La linea di Papa Bergoglio: “Si parla con tutti”. Le trattative con Mosca, il ponte con i Paesi arabi
La condanna alla risposta armata all'invasione dell’Ucraina gli ha attirato critiche. Le telefonate a Gaza. Il capitolo più complesso del suo pontificato è stato il rapporto con la Cina, nonostante l’accordo del 2018

Roma, 21 aprile 2025 – Un Papa protagonista del suo periodo storico. Francesco, fin dal suo insediamento, ha avuto una visione chiara, spesso molto prima rispetto ad altri leader politici, di un mondo con equilibri in rapido deterioramento e dove il rischio conflitti diventa più facile e concreto. Per questo, il suo pontificato è stato caratterizzato da un’attività di mediazione e conciliazione costante. Grazie all’attività della diplomazia vaticana, ha portato avanti negoziati in condizioni difficili, soprattutto nel conflitto fra Russia e Ucraina. Ma Papa Bergoglio sapeva fin troppo bene che, in un mondo dove lo scontro fra i leader è diventato all’ordine del giorno e dove alcuni hanno tutto l’interesse a creare divisioni, più che a ricomporle, è proprio la Chiesa Cattolica che deve assumersi il peso di operazioni coraggiose, a tratti anche rivoluzionarie.

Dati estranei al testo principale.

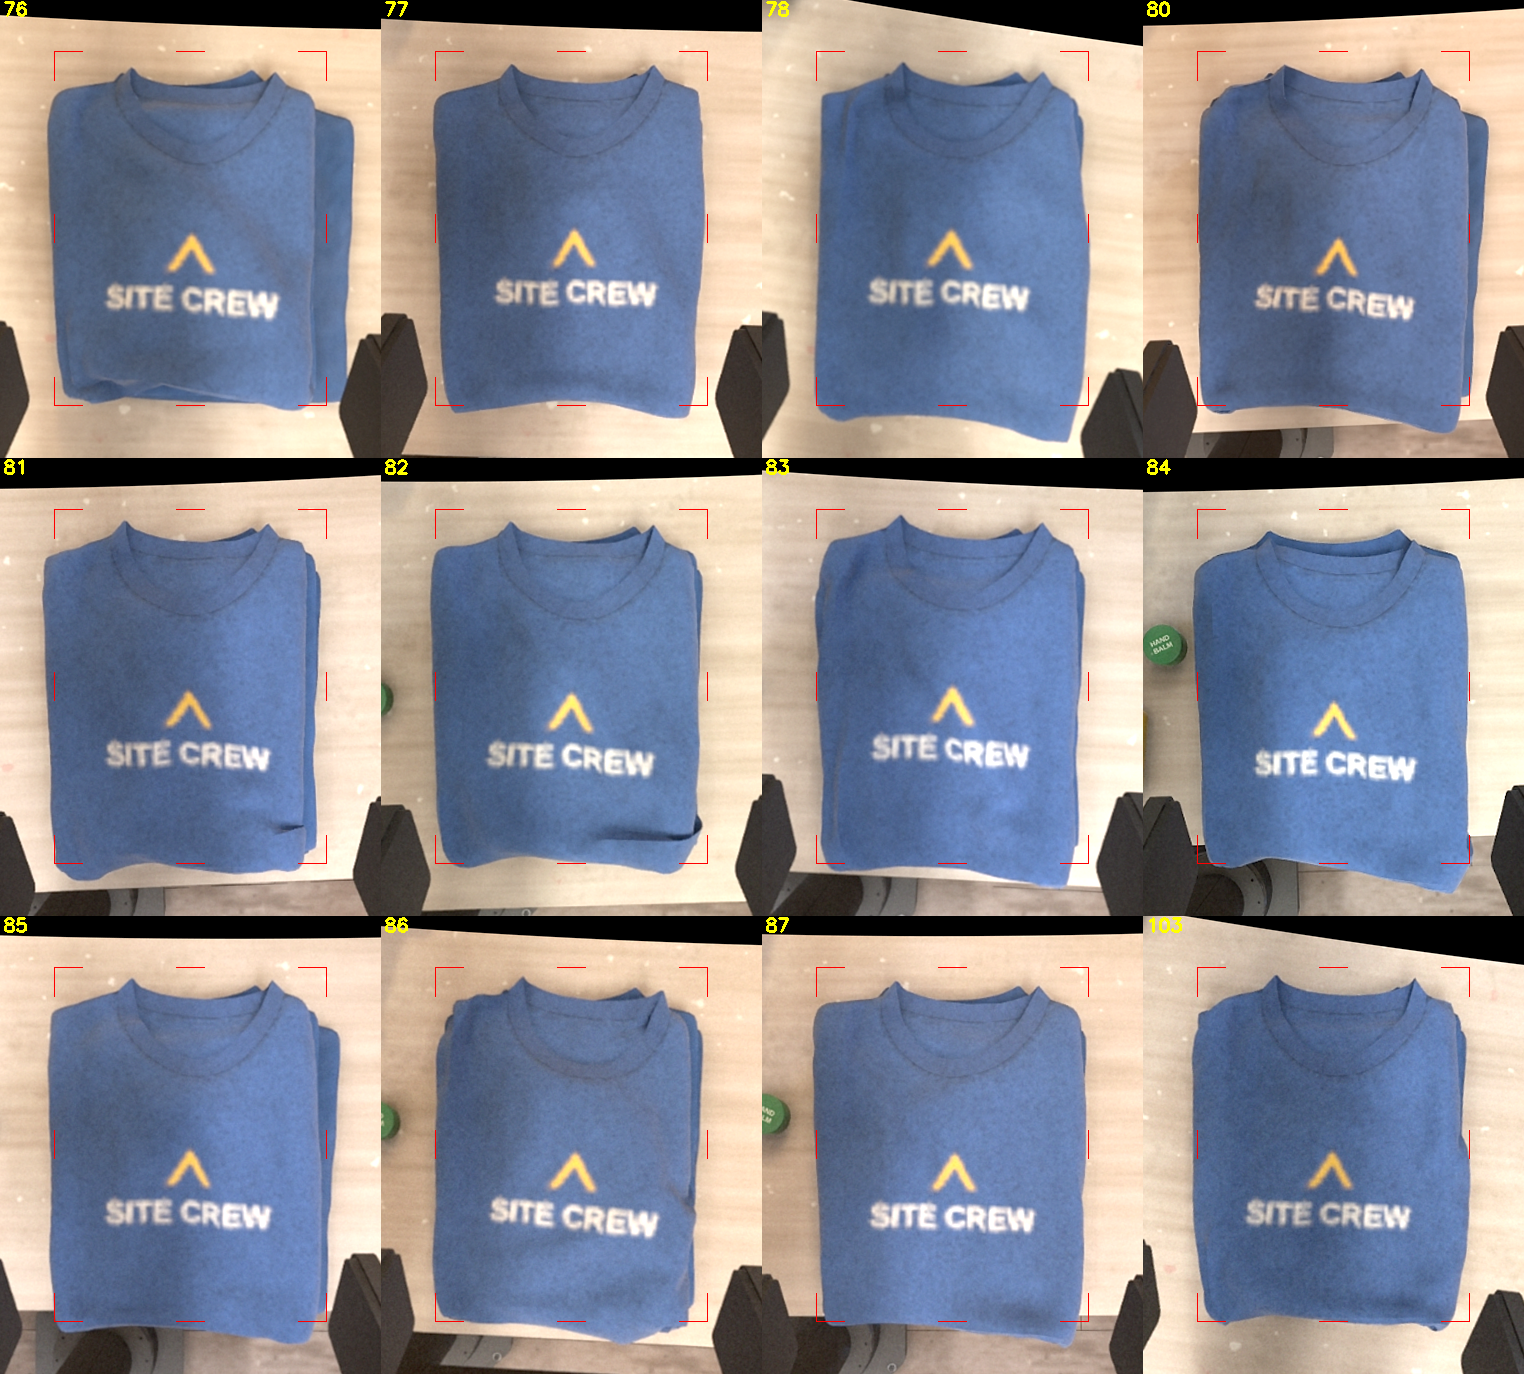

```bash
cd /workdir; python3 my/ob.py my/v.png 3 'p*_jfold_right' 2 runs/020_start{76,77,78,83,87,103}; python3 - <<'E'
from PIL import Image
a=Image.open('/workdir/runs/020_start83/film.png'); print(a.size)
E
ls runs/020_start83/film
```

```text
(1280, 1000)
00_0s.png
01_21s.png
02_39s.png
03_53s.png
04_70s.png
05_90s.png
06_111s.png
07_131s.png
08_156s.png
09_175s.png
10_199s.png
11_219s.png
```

Ci sono volute costanza e coraggio per portare avanti i negoziati fra Mosca e Kiev per lo scambio di prigionieri di guerra, ma, soprattutto, la restituzione dei bambini sottratti dai russi alle loro famiglie. Un successo non esibito e che gli è costato critiche da parte di chi lo ha giudica troppo morbido con Vladimir Putin, ma che dimostra la volontà granitica di un Pontefice nel condannare la risposta armata (anche a una aggressione) e a raggiungere comunque un accordo e difendere i più deboli.
Si parla con tutti, non si rompe con nessuno. Nemmeno con la Francia di Emmanuel Macron, che ha inserito il diritto all’aborto in Costituzione. A nessuno è sfuggita l’assenza del Pontefice alla riapertura di Notre Dame a Parigi lo scorso 8 dicembre. Ma, nonostante questo, fra il Vaticano e l’Eliseo, i rapporti sono buoni, anche grazie alla sensibilità che il presidente sembra dimostrato nei confronti dei temi ambientali, tanto cari a Francesco.
E, a proposito di dialogo con tutti, uno dei risultati più apprezzabili, che segnano il suo pontificato e un cambio di passo anche per i suoi successori, è il rapporto con il mondo arabo. Il suo viaggio negli Emirati Arabi Uniti nel 2019 è stato il segno dell’inizio di una nuova era. In quell’occasione, il Papa ha firmato un documento storico con il Grande Imam di Al-Azhar, Ahmed al-Tayyib, per promuovere la fratellanza umana. Il Pontefice è riuscito a costruire un rapporto di grande stima anche con i principali leader dei Paesi musulmani. Il rapporto con i leader arabi si è concentrato soprattutto su temi come la libertà religiosa, la pace in Medio Oriente, la difesa dei cristiani in Paesi a maggioranza musulmana e il dialogo tra le religioni. Un credito che Francesco si è guadagnato sul campo, con un’attività diplomatica e pastorale instancabile e la volontà di risolvere pacificamente il conflitto israelo-palestinese.
La Terra Santa occupa un posto speciale nel cuore e nella mente di Bergoglio, che nel 2023 ha creato Cardinale il Patriarca di Gerusalemme dei Latini, Pierbattista Pizzaballa, che in Medioriente vanta un’esperienza decennale e che conosce molto bene le dinamiche locali. Ma, come spesso succede, l’intervento del Pontefice non si è fermato all’ufficialità. Francesco in questo anno e mezzo di conflitto ha telefonato spesso personalmente alle parrocchie presenti sulla Striscia di Gaza per portare un conforto concreto ai fedeli e alle suore che operano sul territorio.
Il capitolo più complesso del suo pontificato, quello che in qualche modo resta aperto, è quello con la Cina. Con l’accordo del 2018, che ha permesso al Vaticano di intervenire maggiormente sulla nomina dei vescovi, si è attenuata la divisione fra Chiesa cinese ‘ufficiale’ e ‘sotterranea’. Ma i grandi cambiamenti richiedono tempo. Francesco ha tracciato il solco, chi verrà dopo di lui dovrà proseguire il suo lavoro.